Tre concorrenti, più una decina di correnti e una spianata di vecchi leader ciascuno con la sua posizione, irriducibile alle altre. Per non dire del pozzo ulivista e democristiano di sinistra, di cui Franceschini è solo il più in vista. Il caso più assurdo è la sinistra “collettivista”: un tempo aveva un leader, Vendola, ora c’è Pisapia che va per conto suo; c’è Scotto, che se ne va col suo gruppo per la sua strada; un altro ancora, Fratoianni, diventa leader, mentre gioca in proprio come Vestale Internazionale, la piangente Boldrini.

Vi risparmio di descrivere la destra, l’ho fatto più volte e sono tutti permalosi, ognuno a turno si sente vittima di chissà quale piano di sterminio e non semplicemente di un’opinione libera e critica. A destra cominciò il Partito Personale con Berlusconi, Fini e Bossi. Poi si estese ovunque e dilagò a capetti, sotto capetti, mezzi colonnelli, capi bastone…

Di microcentrini ce ne sono a grappoli. E lo spettacolo dei grillini che si cannibalizzano a vicenda sul corpo martoriato della Raggi dimostra che anche l’antipolitica segue le stesse regole suicide della politica. Ognuno fa la sua scissione e il suo minipartito nel nome dell’unità… Inteso come uno. Narcisi, egocentrici.

Nessuno riconosce un principio superiore a se stessi, un’idea, una Casa, un partito che prevalga sui singoli. Una volta c’era la Ragion di Stato, l’Amor patrio, il supremo interesse nazionale, la ragion di partito, la fede, l’obbedienza e l’osservanza.

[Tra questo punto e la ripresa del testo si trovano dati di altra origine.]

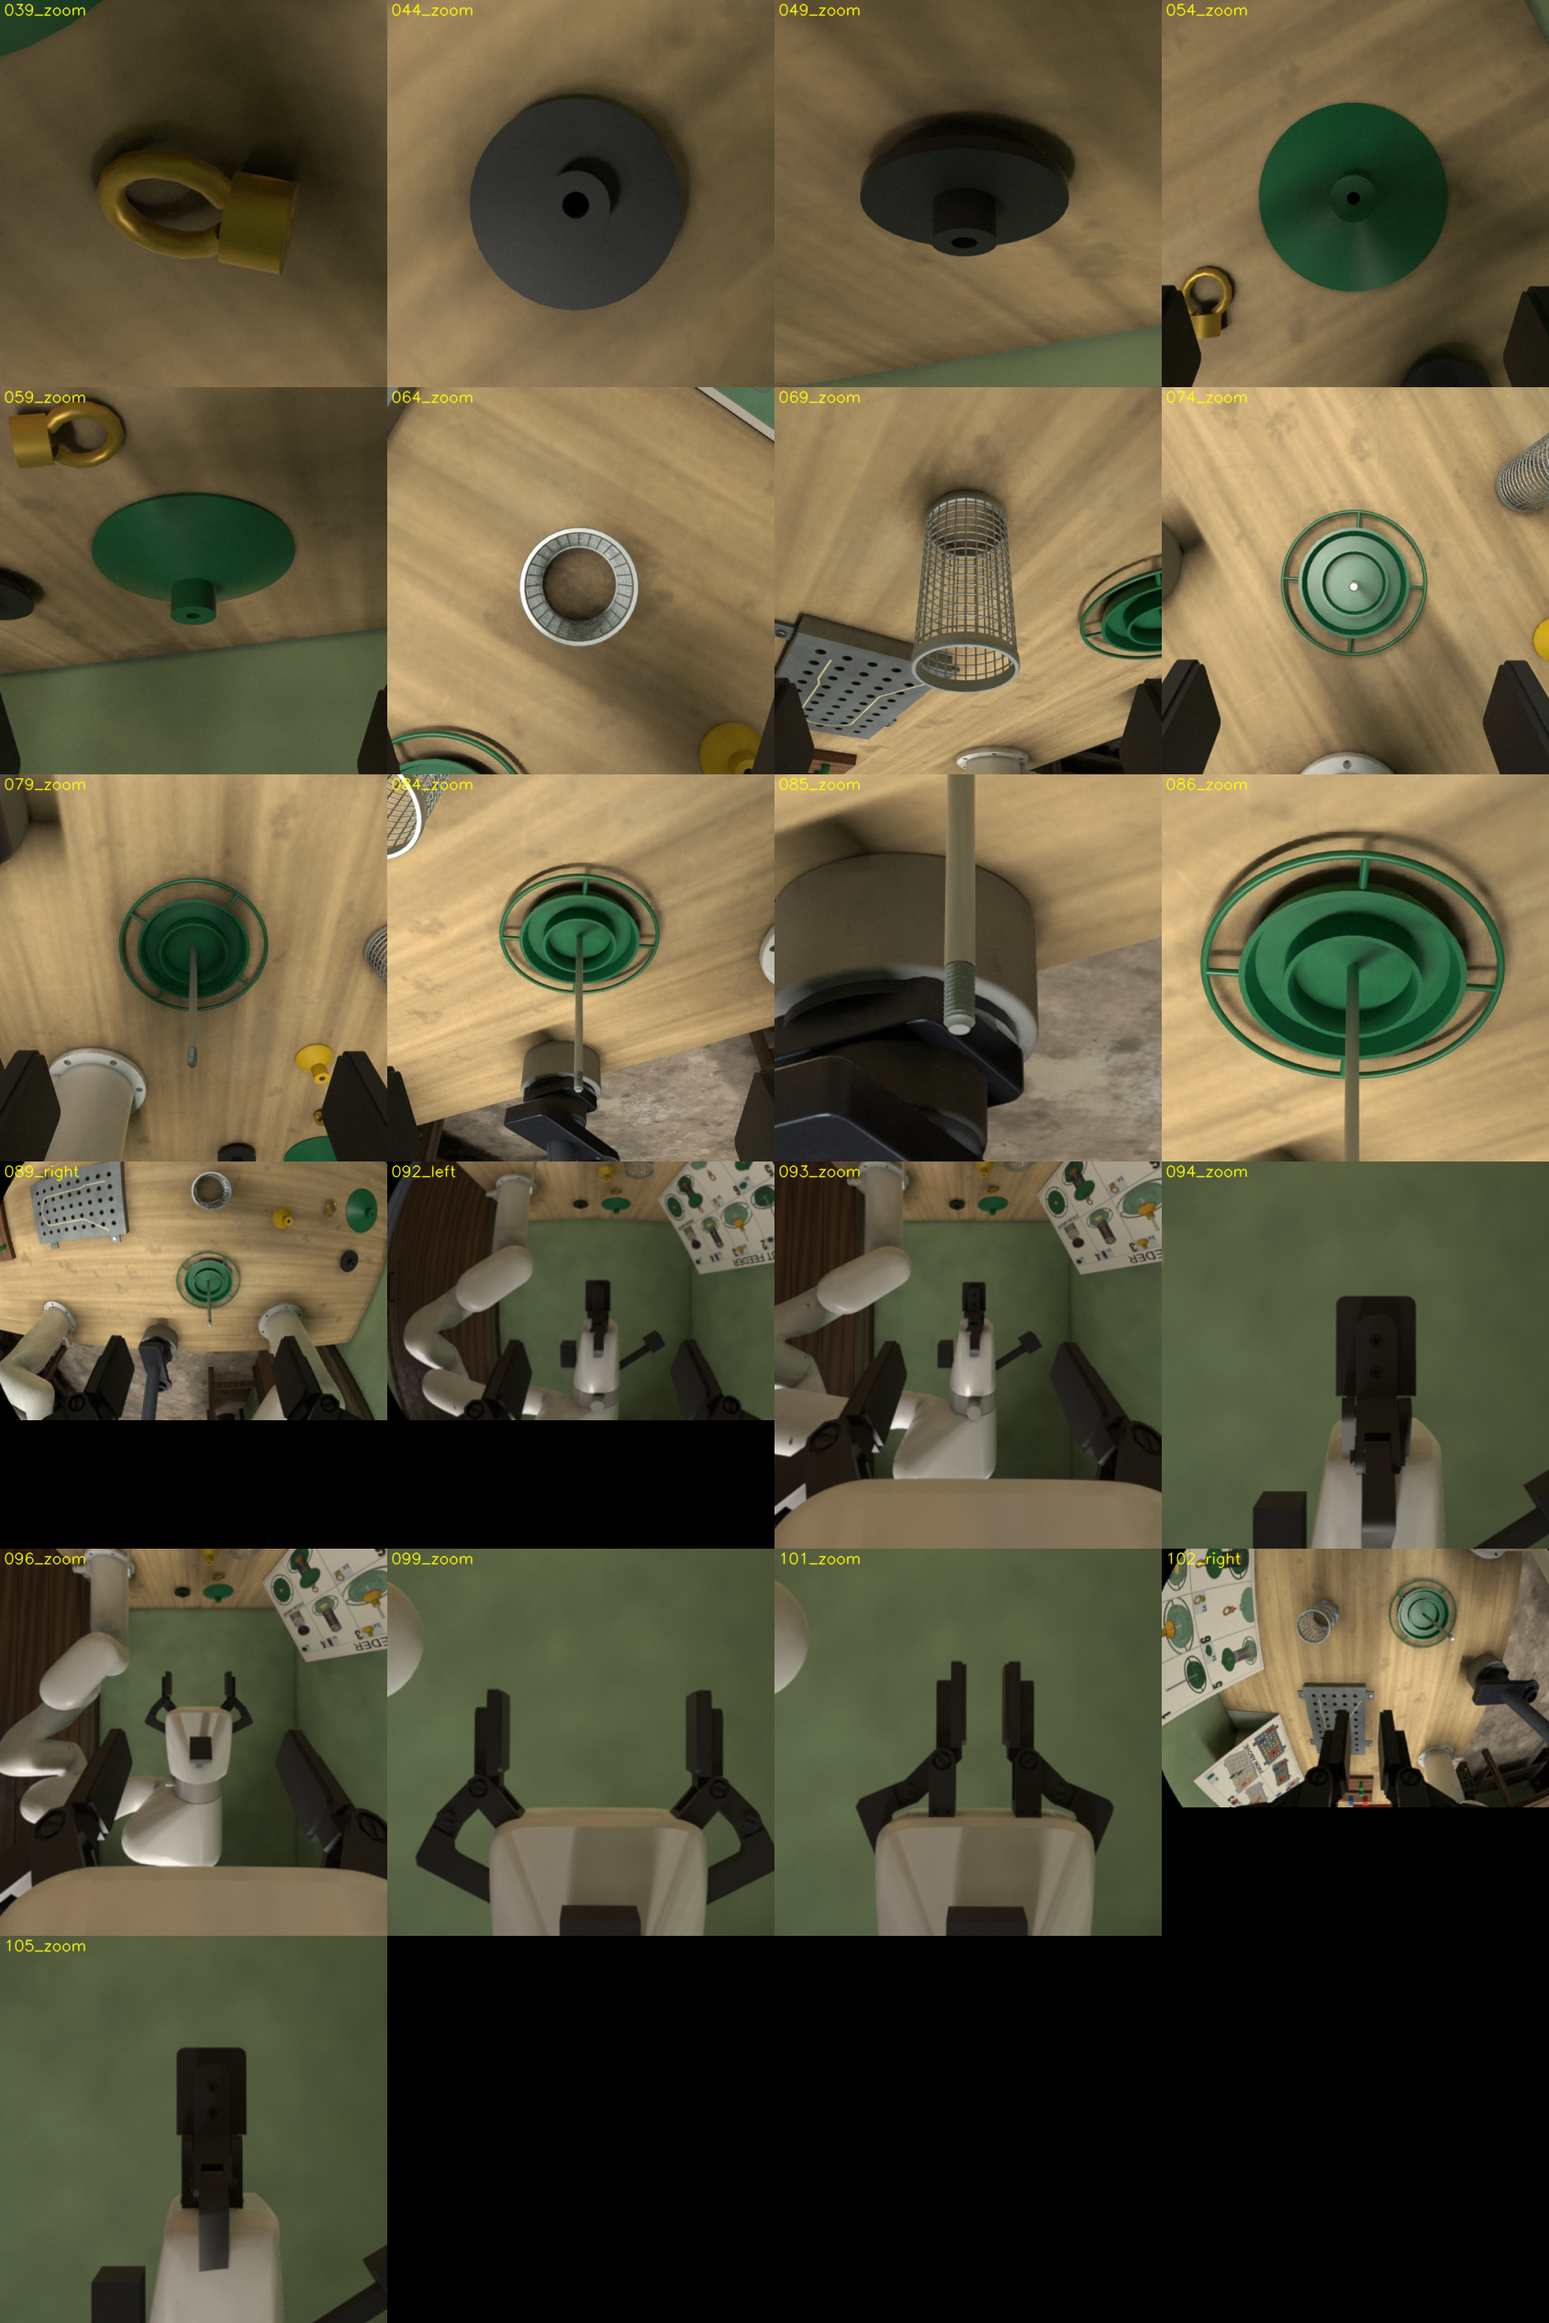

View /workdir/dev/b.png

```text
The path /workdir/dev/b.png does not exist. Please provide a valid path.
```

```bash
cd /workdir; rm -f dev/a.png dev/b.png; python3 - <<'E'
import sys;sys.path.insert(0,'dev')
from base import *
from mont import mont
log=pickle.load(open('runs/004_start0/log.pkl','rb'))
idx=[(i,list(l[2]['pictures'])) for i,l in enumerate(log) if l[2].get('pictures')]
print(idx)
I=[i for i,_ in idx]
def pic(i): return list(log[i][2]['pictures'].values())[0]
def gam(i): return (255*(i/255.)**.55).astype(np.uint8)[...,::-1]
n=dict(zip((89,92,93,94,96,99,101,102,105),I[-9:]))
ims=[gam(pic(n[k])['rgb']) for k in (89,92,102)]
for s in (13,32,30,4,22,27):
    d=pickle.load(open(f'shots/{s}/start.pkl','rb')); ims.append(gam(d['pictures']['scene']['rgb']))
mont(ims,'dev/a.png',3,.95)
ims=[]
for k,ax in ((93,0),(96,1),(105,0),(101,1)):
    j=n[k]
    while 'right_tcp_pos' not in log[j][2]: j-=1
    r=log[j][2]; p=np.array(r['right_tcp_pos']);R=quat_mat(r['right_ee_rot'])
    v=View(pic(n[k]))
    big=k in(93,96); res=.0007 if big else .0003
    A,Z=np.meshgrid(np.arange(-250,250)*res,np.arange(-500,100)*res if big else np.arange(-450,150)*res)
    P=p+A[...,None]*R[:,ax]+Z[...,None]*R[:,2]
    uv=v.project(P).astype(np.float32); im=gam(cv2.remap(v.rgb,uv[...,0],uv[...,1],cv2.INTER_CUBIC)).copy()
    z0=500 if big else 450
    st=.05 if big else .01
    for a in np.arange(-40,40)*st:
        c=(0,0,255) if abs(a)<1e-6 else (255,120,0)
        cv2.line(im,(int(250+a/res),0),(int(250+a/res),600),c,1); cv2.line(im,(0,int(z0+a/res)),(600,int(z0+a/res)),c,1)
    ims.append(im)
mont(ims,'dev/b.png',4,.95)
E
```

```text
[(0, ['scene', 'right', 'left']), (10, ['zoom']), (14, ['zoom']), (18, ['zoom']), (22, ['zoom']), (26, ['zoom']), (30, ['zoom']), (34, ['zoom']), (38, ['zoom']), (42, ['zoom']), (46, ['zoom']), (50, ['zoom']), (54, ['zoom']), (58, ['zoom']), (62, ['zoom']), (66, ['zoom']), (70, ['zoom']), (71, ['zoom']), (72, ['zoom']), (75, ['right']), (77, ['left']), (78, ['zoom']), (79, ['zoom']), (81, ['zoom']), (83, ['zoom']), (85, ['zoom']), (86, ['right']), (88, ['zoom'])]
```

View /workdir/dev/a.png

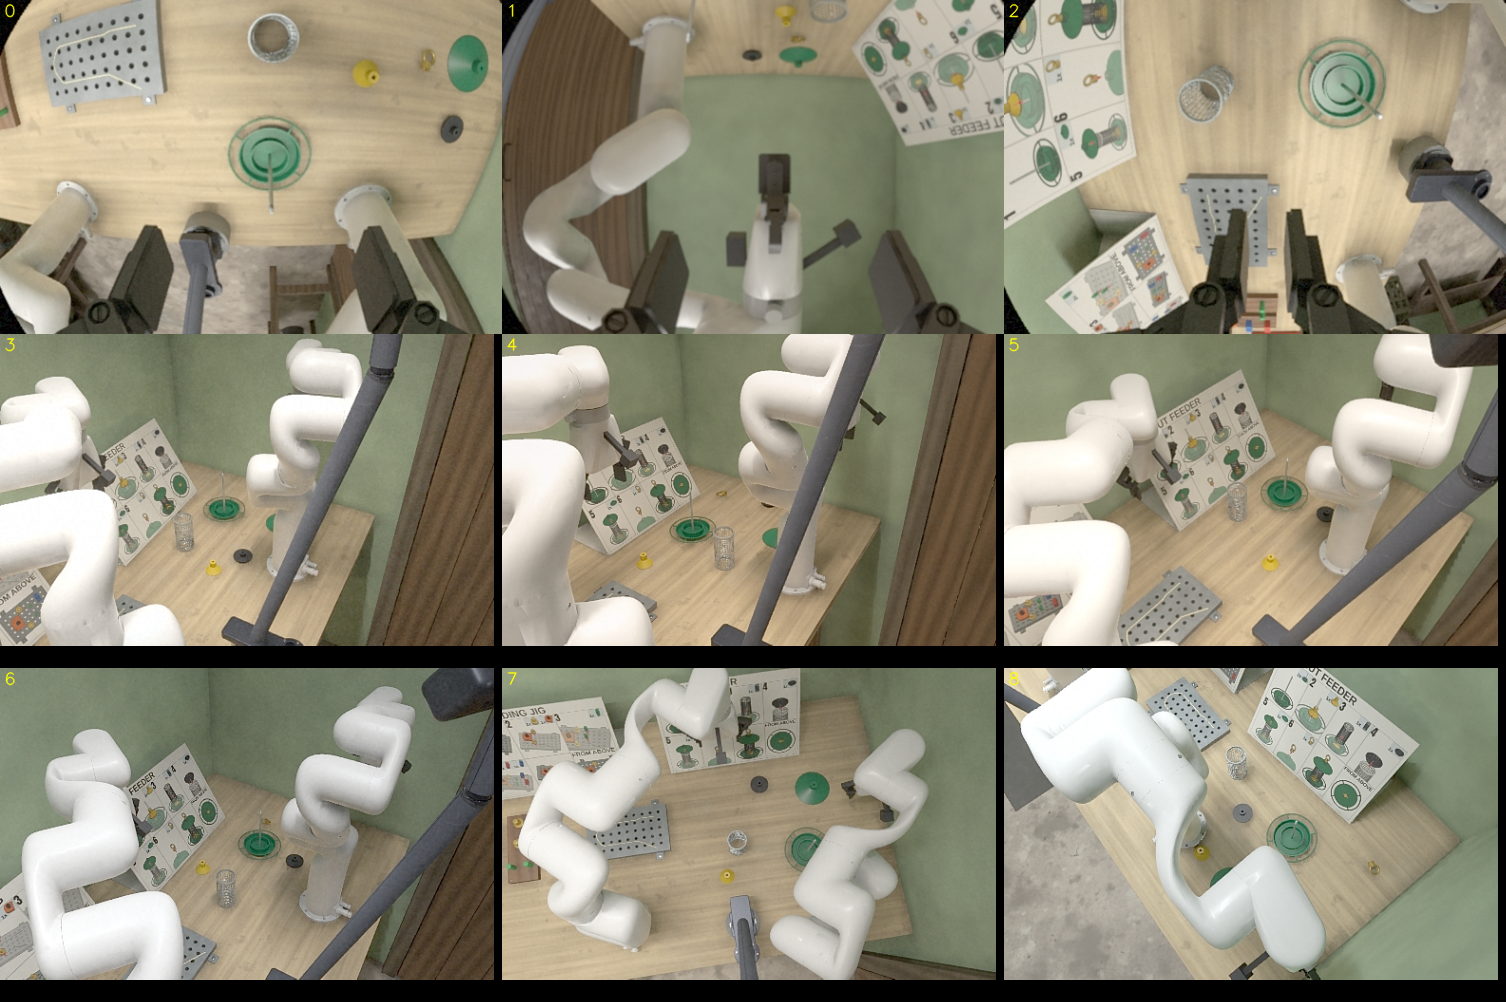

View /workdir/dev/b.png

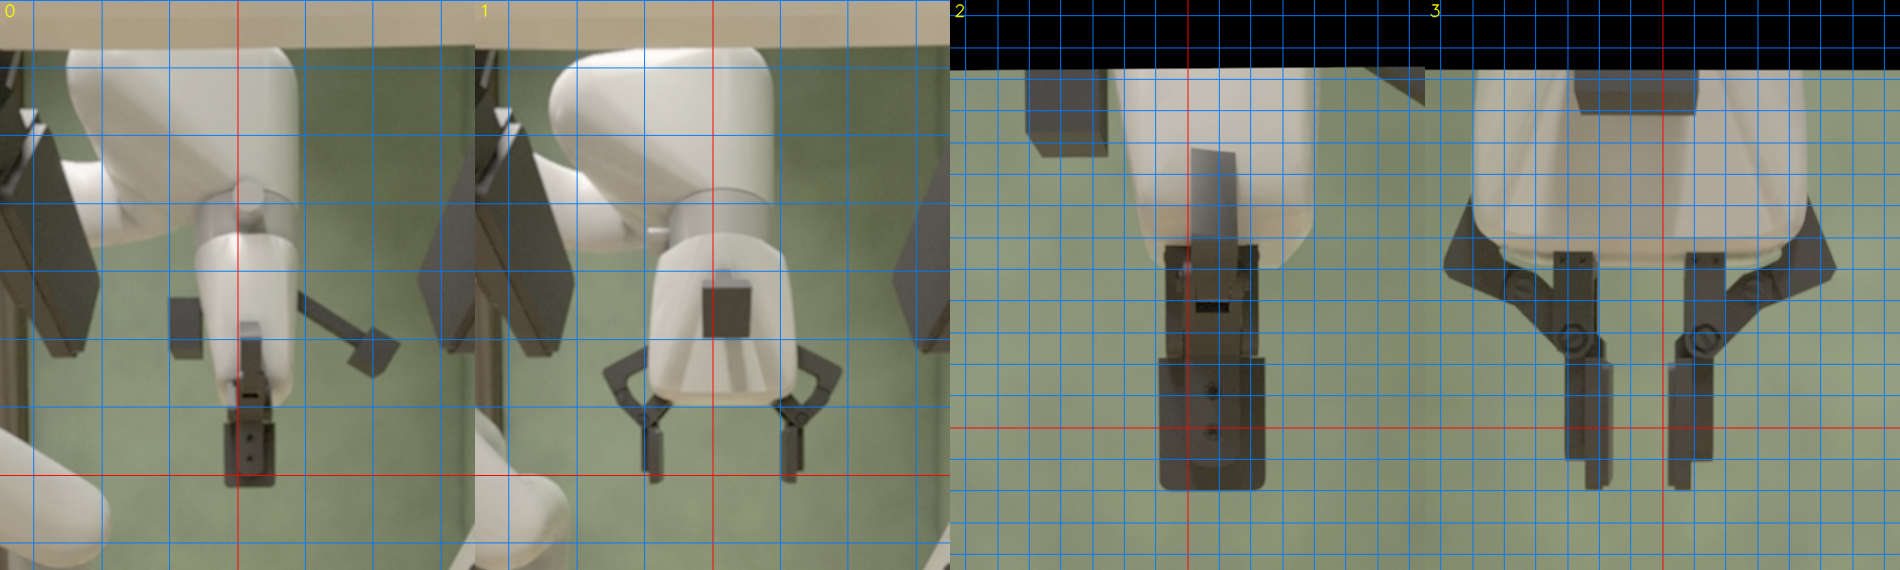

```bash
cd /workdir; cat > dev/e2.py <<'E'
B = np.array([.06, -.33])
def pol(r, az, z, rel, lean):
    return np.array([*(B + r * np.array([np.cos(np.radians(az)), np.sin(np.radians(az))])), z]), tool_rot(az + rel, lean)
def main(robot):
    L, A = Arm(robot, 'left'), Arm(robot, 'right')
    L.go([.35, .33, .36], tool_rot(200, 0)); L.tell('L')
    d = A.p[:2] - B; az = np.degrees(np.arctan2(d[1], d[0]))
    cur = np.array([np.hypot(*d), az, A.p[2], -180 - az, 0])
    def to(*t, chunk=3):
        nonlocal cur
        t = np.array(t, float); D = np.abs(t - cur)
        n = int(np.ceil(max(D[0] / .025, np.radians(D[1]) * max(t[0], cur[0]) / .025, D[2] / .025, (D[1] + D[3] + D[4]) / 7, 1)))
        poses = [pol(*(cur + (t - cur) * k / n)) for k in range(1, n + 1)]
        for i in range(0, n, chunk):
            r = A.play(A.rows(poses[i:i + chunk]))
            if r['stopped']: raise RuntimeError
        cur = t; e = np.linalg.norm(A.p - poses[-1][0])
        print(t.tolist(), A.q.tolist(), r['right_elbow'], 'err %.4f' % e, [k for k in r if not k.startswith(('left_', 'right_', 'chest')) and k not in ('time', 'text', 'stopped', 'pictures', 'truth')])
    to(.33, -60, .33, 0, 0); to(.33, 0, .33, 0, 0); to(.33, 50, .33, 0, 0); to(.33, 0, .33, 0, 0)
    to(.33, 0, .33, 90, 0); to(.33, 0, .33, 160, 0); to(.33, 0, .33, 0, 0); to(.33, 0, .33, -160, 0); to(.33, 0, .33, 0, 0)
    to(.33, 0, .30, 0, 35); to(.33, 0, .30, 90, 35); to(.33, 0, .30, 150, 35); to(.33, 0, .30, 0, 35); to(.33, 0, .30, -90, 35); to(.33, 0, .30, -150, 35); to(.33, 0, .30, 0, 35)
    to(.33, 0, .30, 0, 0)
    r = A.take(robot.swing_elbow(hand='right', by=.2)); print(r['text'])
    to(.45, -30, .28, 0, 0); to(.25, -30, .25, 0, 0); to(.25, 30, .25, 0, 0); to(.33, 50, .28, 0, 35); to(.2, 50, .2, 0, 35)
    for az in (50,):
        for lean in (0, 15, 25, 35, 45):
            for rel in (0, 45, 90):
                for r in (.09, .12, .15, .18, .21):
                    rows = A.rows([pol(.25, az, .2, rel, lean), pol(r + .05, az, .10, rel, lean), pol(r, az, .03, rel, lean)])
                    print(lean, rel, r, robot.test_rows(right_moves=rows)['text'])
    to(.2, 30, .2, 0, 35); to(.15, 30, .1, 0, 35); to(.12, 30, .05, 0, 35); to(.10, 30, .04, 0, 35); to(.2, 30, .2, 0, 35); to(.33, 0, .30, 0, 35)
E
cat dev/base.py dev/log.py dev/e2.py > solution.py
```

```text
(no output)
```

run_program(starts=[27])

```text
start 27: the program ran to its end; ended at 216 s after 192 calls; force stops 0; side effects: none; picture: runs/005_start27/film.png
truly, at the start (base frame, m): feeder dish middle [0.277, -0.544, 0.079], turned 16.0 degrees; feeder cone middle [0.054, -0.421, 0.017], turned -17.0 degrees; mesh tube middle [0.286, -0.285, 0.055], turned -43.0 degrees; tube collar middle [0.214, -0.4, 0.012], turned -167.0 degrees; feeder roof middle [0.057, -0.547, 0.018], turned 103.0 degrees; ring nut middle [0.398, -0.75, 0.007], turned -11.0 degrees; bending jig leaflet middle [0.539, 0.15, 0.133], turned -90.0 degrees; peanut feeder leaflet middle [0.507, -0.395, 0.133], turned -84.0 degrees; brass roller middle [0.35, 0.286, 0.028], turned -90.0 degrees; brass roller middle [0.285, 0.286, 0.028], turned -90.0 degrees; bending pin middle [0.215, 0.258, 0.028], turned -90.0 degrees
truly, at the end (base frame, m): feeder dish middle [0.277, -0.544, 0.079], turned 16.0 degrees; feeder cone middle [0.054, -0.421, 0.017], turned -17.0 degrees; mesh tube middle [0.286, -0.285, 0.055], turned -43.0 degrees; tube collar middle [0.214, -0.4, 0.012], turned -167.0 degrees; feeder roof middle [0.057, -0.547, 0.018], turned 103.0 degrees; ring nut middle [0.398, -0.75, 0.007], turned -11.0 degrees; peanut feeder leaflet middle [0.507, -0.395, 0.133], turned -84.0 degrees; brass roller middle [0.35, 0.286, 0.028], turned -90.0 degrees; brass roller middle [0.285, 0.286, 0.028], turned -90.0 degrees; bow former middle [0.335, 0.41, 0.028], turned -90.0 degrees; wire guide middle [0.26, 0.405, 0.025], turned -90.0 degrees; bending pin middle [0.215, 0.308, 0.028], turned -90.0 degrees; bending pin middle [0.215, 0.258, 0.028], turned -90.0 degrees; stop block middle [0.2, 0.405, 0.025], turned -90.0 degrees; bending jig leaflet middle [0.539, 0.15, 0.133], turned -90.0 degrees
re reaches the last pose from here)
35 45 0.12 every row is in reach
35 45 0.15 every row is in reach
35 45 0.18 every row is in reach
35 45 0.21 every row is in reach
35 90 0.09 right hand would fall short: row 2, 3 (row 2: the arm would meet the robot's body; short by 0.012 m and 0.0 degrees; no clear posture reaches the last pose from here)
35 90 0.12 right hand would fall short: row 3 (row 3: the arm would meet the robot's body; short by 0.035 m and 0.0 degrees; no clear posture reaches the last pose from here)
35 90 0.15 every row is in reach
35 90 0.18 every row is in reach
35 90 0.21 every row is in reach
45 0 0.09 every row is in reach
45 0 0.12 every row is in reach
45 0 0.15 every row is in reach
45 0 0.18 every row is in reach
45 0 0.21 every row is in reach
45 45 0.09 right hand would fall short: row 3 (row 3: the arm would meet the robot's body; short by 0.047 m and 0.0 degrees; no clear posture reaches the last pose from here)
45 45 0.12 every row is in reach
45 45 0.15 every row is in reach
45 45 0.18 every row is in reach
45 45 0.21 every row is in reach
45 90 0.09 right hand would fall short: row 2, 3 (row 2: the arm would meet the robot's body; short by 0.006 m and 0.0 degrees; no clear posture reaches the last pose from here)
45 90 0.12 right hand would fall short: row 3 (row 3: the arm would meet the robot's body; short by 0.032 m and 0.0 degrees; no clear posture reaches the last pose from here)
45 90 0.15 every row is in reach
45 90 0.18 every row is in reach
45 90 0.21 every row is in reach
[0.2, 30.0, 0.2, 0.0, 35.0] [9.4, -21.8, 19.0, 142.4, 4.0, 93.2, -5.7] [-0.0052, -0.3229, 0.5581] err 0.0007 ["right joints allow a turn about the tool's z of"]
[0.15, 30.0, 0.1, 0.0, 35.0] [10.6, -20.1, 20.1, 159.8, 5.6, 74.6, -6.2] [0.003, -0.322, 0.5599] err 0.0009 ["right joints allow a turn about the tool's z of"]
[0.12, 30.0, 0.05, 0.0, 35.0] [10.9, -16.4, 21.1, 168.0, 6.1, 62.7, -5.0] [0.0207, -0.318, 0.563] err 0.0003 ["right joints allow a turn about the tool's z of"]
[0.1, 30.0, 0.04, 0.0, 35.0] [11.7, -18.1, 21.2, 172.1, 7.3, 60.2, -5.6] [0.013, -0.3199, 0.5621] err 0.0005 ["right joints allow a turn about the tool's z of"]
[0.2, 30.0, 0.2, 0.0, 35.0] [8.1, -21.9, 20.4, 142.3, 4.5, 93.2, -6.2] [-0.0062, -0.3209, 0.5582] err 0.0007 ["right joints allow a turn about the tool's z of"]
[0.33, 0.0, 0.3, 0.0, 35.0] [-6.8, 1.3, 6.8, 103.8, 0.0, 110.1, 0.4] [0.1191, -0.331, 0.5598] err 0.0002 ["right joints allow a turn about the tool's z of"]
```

Oggi, nell’epoca liberale e liberista, tutto è ridotto a patto tra soggetti e contratto privato, il politico è un libero professionista con la sua partita Iva e rimorso a piè di lista appena qualcosa non soddisfa i suoi punti di vista. Anche le massicce transumanze di partito nascono di lì. Quel che conta è solo l’Io. Vado dove mi porta l’interesse, ogni intesa dura finché perdura la convenienza a stare insieme. La politica è ridotta a una collezione di casi personali, di selfie in pubblico e di utilità private.

L’individualismo è la causa principale del degrado della politica che per natura e vocazione è passione collettiva, appartenenza a una comunità, gerarchia e solidarietà. Nasce dall’odierno orizzonte liberale e mercantile ma in Italia trova terreno fertile.

Anche il malaffare o la corruzione nasce dal non avere altro principio, altro criterio al di sopra di sé: ciò che più conta sono io e chi mi è vicino. Se l’unico valore assoluto e non negoziabile è il mio vantaggio personale allora rubare è possibile, ci frena solo il timore della sanzione… Non dobbiamo render conto a nessun dio, nessuna storia, nessuna Causa, di quel che siamo e facciamo.

Per questo ho provato un misto di compassione, ripulsa e solidarietà per l’inno comunista che risuonava tra i congiurati contro Renzi; così come in qualche revanche missina o democristiana d’altre parti. Un vintage estremo e grottesco. Una bandiera rossa per coprire con gli orrori grandiosi del comunismo passato le miserie piccine del presente individuale.

L’Italia affonda? L’importante è che galleggio io.